A searchable, downloadable PDF of the original review appears below. Ian McPhee is on the staff of Peace River Bible Institute, Sexsmith, Alberta.
All Things for Good. Thomas Watson, Banner of Truth edition: 1986.
Here is a short, attractive printed book which addresses the question, “Why do bad things happen to good people?” As the title hints, it is an expanded commentary on Romans 8:28. Readers of English church history will recognize the author as that Watson whose devotional commentaries on the shorter catechism, the beatitudes, the ten commandments, and the Lord’s prayer have been repeatedly reprinted in recent years. It was first published under the title A Divine Cordial, in 1663, the year after Watson and some 2,000 other English puritan ministers were ejected from their pulpits by royal decree. Despite these difficult circumstances which acquainted him so intimately with his topic, Watson writes with a warmth and conviction controlled by a delightful pastoral style which speaks clearly of his own maturity in grace and eminent fitness to tell us about Romans 8:28. In this edition the publishers maintain their usual high standards of printing and binding. The cover photograph however — storm clouds over Inverness — is a bit misplaced geographically, as the author laboured in England, but this should not prove offensive to most Presbyterians, and would probably not have occurred at all to the editors!
The opening chapter surveys, in paragraphs rich with scriptural allusion and illustration, eight of the “best things” which work for the good of the godly. Watson never lets an important thought dangle alone in the mind of his readers, but joins it immediately to some colourful image from a relevant passage of Scripture. So the mercies of God are said to make the Christian “fruitful… He does not do with his mercies as Israel with their jewels and ear-rings, make a golden calf, but, as Solomon did with the money thrown into the treasury, build a temple for the Lord” (p. 18). Watson reminds us in this chapter of the ministry of angels, surveying their functions on behalf of the Church in life, death, and at the day of judgement. Here are helpful truths easily forgotten in our sophisticated age. Chapter two examines the evils of “affliction . . . temptation … desertion… and sin,” and shows the covenantal basis of God’s dealings with his people. Watson’s approach to such hard experiences reflects the puritan’s view of sanctification through spiritual warfare against unseen enemies, and may not be recognizable to contemporary exponents of a “health, wealth and victory” kind of triumphalist spirituality. But his exposition of the gracious workings of God through trials, and his description of the faithful Physician, Father, and Friend who works all for the good of his Church, is surely a worthy theology for our renewal today.

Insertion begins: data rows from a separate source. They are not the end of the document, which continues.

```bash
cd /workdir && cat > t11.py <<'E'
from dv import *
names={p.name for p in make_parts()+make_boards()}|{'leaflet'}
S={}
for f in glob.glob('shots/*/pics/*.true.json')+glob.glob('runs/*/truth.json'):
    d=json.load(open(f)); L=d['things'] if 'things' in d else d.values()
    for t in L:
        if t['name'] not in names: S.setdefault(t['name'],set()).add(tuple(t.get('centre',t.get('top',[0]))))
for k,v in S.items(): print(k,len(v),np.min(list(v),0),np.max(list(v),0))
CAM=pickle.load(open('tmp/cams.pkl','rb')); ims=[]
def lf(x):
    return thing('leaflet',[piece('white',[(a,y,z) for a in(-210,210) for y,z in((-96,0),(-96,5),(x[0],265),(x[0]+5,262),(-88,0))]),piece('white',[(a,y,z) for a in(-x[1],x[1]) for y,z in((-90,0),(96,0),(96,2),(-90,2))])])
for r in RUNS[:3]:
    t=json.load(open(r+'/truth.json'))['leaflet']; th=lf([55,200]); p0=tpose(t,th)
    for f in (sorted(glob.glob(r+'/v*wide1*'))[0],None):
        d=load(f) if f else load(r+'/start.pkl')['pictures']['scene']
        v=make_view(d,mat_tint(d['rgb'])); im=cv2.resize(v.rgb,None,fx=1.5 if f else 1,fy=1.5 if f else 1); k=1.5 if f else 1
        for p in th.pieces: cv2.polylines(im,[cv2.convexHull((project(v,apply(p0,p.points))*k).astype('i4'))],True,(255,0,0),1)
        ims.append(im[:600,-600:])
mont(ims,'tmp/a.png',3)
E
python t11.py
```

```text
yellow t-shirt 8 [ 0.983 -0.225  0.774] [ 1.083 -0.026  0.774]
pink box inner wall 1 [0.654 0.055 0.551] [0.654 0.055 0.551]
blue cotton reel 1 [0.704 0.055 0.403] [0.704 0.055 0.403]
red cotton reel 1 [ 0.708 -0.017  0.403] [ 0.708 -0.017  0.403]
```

While we search this book in vain for new insights into the use of spiritual gifts, there is much here about the effect of spiritual grace and the practical results of knowing the God at work not in the spectacular and sensational, but the God whose hand and providential care is the confidence of believers. Watson shows how the effect of grace is to make us think no work”… too mean for us,” but we will readily visit the sick, relieve the poor, wash the saints’ wounds, and take gladly the “meanest” office of love to Christ and his members (p. 87). Here also is a theology for renewal! His chapter on “The evil of sin works for good to the godly” is worth many times the price of the book, as is the lengthy section on love for God, that “most abiding grace.”
The author concludes with two chapters on the believer’s calling, in which he demonstrates a healthy biblical balance. On the one hand Watson reminds us of what Scripture tells us of our natural spiritual helplessness when God summons us in the gospel out of our “vassalage, darkness, impotency, pollution, and damnation.” But he also includes a powerful appeal to exercise our responsibility and walk in a way worthy of God’s call. A final chapter discusses the gracious purpose of God which is the cause of our salvation and our ground of assurance. Many would dismiss these ideas today as the result of the impact of a feudal authoritarian sociology on puritan thinking, and express relief that the Spirit has led us beyond such ideas. For others of us, how ever, these lines are evangelical bedrock, the missing element in modern renewalist thinking. Here God retains the honour of his Name in the gospel of grace, and sinners learn the only explanation we should be found among the blessed company of apostles and martyrs of Jesus. Watson’s book has found a place in my “read again next year” shelf, and I commend it to yours.